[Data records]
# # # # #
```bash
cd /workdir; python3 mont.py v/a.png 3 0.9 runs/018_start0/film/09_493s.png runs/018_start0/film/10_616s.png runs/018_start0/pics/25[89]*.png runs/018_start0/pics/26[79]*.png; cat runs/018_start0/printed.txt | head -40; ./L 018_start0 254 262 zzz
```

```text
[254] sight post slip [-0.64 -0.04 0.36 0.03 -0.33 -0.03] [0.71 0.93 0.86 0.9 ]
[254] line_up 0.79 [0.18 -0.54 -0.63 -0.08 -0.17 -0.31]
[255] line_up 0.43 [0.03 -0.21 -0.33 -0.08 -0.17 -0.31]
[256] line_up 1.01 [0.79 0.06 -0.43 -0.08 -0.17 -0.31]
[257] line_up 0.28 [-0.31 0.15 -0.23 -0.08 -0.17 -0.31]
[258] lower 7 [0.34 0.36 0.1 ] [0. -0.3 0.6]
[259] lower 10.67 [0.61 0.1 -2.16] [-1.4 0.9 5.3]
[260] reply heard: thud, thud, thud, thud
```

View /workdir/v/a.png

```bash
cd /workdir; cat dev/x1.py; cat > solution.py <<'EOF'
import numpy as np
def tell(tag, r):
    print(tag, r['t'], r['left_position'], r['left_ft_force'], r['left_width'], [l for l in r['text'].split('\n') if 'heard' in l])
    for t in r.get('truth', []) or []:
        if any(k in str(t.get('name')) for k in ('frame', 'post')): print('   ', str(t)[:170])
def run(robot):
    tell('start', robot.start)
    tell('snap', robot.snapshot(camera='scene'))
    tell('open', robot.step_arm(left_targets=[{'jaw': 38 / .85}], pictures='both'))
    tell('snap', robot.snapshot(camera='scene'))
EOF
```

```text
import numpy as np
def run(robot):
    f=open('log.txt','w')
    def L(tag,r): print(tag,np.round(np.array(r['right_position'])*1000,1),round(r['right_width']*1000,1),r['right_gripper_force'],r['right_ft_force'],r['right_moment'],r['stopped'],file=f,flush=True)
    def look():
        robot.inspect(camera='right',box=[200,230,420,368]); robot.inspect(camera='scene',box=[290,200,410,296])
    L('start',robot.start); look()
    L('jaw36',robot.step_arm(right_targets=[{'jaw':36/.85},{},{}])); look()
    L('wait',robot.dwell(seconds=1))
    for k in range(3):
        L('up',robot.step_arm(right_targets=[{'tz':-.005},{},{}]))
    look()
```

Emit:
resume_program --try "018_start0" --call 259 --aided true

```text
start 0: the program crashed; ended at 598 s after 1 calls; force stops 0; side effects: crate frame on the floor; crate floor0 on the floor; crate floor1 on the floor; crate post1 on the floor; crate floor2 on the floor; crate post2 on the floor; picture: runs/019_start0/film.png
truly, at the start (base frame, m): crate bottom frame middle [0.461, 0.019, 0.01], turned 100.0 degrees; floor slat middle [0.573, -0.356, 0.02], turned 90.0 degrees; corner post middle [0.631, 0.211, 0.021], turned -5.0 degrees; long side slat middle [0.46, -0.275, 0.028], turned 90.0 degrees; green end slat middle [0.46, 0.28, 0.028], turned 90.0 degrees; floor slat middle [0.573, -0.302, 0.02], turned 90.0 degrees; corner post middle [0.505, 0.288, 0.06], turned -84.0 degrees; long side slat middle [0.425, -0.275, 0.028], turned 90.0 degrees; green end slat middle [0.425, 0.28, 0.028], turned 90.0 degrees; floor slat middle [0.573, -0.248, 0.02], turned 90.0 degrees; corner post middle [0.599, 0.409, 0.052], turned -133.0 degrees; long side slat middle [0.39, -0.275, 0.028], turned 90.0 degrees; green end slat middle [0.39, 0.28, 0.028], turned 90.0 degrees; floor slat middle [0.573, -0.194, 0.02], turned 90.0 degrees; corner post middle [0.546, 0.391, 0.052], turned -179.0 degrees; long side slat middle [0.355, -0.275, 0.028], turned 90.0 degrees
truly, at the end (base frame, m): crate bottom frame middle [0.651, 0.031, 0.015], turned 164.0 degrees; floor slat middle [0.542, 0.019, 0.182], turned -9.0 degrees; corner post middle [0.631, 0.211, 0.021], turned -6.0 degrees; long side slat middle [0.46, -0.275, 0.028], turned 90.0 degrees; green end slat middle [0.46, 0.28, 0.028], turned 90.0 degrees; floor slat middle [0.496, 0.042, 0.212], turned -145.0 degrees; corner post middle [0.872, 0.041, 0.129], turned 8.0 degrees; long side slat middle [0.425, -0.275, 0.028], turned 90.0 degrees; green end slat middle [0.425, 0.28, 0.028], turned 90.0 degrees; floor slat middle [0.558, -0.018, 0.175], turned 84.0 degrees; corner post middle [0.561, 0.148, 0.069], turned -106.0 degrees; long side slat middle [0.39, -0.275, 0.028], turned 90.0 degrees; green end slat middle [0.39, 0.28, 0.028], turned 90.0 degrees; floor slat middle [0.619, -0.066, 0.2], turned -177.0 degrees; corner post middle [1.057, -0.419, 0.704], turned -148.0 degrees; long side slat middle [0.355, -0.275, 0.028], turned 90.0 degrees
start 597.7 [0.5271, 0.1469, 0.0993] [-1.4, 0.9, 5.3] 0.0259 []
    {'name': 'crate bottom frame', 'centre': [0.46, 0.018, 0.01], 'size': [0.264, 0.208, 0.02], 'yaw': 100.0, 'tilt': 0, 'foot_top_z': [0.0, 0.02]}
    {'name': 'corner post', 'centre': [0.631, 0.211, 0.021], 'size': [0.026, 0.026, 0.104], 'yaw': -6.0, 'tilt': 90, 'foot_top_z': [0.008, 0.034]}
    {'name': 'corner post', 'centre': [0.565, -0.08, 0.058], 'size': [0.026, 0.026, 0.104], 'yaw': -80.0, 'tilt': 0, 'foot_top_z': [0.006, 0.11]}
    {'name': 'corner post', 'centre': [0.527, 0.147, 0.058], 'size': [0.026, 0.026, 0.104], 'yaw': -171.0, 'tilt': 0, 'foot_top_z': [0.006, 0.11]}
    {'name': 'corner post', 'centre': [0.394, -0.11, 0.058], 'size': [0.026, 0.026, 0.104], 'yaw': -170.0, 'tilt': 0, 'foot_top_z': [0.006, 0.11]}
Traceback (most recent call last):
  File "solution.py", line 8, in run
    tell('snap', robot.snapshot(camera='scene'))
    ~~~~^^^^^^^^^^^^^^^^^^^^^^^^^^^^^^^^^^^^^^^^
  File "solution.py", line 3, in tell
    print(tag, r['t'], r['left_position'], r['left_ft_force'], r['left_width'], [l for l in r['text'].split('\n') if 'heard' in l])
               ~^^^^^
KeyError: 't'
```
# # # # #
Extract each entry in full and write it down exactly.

```bash
cd /workdir; python3 mont.py v/a.png 3 0.9 runs/018_start0/film/09_493s.png runs/018_start0/film/10_616s.png runs/018_start0/pics/25[89]*.png runs/018_start0/pics/26[79]*.png; cat runs/018_start0/printed.txt | head -40; ./L 018_start0 254 262 zzz
```

```text
[254] sight post slip [-0.64 -0.04 0.36 0.03 -0.33 -0.03] [0.71 0.93 0.86 0.9 ]
[254] line_up 0.79 [0.18 -0.54 -0.63 -0.08 -0.17 -0.31]
[255] line_up 0.43 [0.03 -0.21 -0.33 -0.08 -0.17 -0.31]
[256] line_up 1.01 [0.79 0.06 -0.43 -0.08 -0.17 -0.31]
[257] line_up 0.28 [-0.31 0.15 -0.23 -0.08 -0.17 -0.31]
[258] lower 7 [0.34 0.36 0.1 ] [0. -0.3 0.6]
[259] lower 10.67 [0.61 0.1 -2.16] [-1.4 0.9 5.3]
[260] reply heard: thud, thud, thud, thud
```

View /workdir/v/a.png

```bash
cd /workdir; cat dev/x1.py; cat > solution.py <<'EOF'
import numpy as np
def tell(tag, r):
    print(tag, r['t'], r['left_position'], r['left_ft_force'], r['left_width'], [l for l in r['text'].split('\n') if 'heard' in l])
    for t in r.get('truth', []) or []:
        if any(k in str(t.get('name')) for k in ('frame', 'post')): print('   ', str(t)[:170])
def run(robot):
    tell('start', robot.start)
    tell('snap', robot.snapshot(camera='scene'))
    tell('open', robot.step_arm(left_targets=[{'jaw': 38 / .85}], pictures='both'))
    tell('snap', robot.snapshot(camera='scene'))
EOF
```

```text
import numpy as np
def run(robot):
    f=open('log.txt','w')
    def L(tag,r): print(tag,np.round(np.array(r['right_position'])*1000,1),round(r['right_width']*1000,1),r['right_gripper_force'],r['right_ft_force'],r['right_moment'],r['stopped'],file=f,flush=True)
    def look():
        robot.inspect(camera='right',box=[200,230,420,368]); robot.inspect(camera='scene',box=[290,200,410,296])
    L('start',robot.start); look()
    L('jaw36',robot.step_arm(right_targets=[{'jaw':36/.85},{},{}])); look()
    L('wait',robot.dwell(seconds=1))
    for k in range(3):
        L('up',robot.step_arm(right_targets=[{'tz':-.005},{},{}]))
    look()
```

Emit:
resume_program --try "018_start0" --call 259 --aided true

```text
start 0: the program crashed; ended at 598 s after 1 calls; force stops 0; side effects: crate frame on the floor; crate floor0 on the floor; crate floor1 on the floor; crate post1 on the floor; crate floor2 on the floor; crate post2 on the floor; picture: runs/019_start0/film.png
truly, at the start (base frame, m): crate bottom frame middle [0.461, 0.019, 0.01], turned 100.0 degrees; floor slat middle [0.573, -0.356, 0.02], turned 90.0 degrees; corner post middle [0.631, 0.211, 0.021], turned -5.0 degrees; long side slat middle [0.46, -0.275, 0.028], turned 90.0 degrees; green end slat middle [0.46, 0.28, 0.028], turned 90.0 degrees; floor slat middle [0.573, -0.302, 0.02], turned 90.0 degrees; corner post middle [0.505, 0.288, 0.06], turned -84.0 degrees; long side slat middle [0.425, -0.275, 0.028], turned 90.0 degrees; green end slat middle [0.425, 0.28, 0.028], turned 90.0 degrees; floor slat middle [0.573, -0.248, 0.02], turned 90.0 degrees; corner post middle [0.599, 0.409, 0.052], turned -133.0 degrees; long side slat middle [0.39, -0.275, 0.028], turned 90.0 degrees; green end slat middle [0.39, 0.28, 0.028], turned 90.0 degrees; floor slat middle [0.573, -0.194, 0.02], turned 90.0 degrees; corner post middle [0.546, 0.391, 0.052], turned -179.0 degrees; long side slat middle [0.355, -0.275, 0.028], turned 90.0 degrees
truly, at the end (base frame, m): crate bottom frame middle [0.651, 0.031, 0.015], turned 164.0 degrees; floor slat middle [0.542, 0.019, 0.182], turned -9.0 degrees; corner post middle [0.631, 0.211, 0.021], turned -6.0 degrees; long side slat middle [0.46, -0.275, 0.028], turned 90.0 degrees; green end slat middle [0.46, 0.28, 0.028], turned 90.0 degrees; floor slat middle [0.496, 0.042, 0.212], turned -145.0 degrees; corner post middle [0.872, 0.041, 0.129], turned 8.0 degrees; long side slat middle [0.425, -0.275, 0.028], turned 90.0 degrees; green end slat middle [0.425, 0.28, 0.028], turned 90.0 degrees; floor slat middle [0.558, -0.018, 0.175], turned 84.0 degrees; corner post middle [0.561, 0.148, 0.069], turned -106.0 degrees; long side slat middle [0.39, -0.275, 0.028], turned 90.0 degrees; green end slat middle [0.39, 0.28, 0.028], turned 90.0 degrees; floor slat middle [0.619, -0.066, 0.2], turned -177.0 degrees; corner post middle [1.057, -0.419, 0.704], turned -148.0 degrees; long side slat middle [0.355, -0.275, 0.028], turned 90.0 degrees
start 597.7 [0.5271, 0.1469, 0.0993] [-1.4, 0.9, 5.3] 0.0259 []
    {'name': 'crate bottom frame', 'centre': [0.46, 0.018, 0.01], 'size': [0.264, 0.208, 0.02], 'yaw': 100.0, 'tilt': 0, 'foot_top_z': [0.0, 0.02]}
    {'name': 'corner post', 'centre': [0.631, 0.211, 0.021], 'size': [0.026, 0.026, 0.104], 'yaw': -6.0, 'tilt': 90, 'foot_top_z': [0.008, 0.034]}
    {'name': 'corner post', 'centre': [0.565, -0.08, 0.058], 'size': [0.026, 0.026, 0.104], 'yaw': -80.0, 'tilt': 0, 'foot_top_z': [0.006, 0.11]}
    {'name': 'corner post', 'centre': [0.527, 0.147, 0.058], 'size': [0.026, 0.026, 0.104], 'yaw': -171.0, 'tilt': 0, 'foot_top_z': [0.006, 0.11]}
    {'name': 'corner post', 'centre': [0.394, -0.11, 0.058], 'size': [0.026, 0.026, 0.104], 'yaw': -170.0, 'tilt': 0, 'foot_top_z': [0.006, 0.11]}
Traceback (most recent call last):
  File "solution.py", line 8, in run
    tell('snap', robot.snapshot(camera='scene'))
    ~~~~^^^^^^^^^^^^^^^^^^^^^^^^^^^^^^^^^^^^^^^^
  File "solution.py", line 3, in tell
    print(tag, r['t'], r['left_position'], r['left_ft_force'], r['left_width'], [l for l in r['text'].split('\n') if 'heard' in l])
               ~^^^^^
KeyError: 't'
```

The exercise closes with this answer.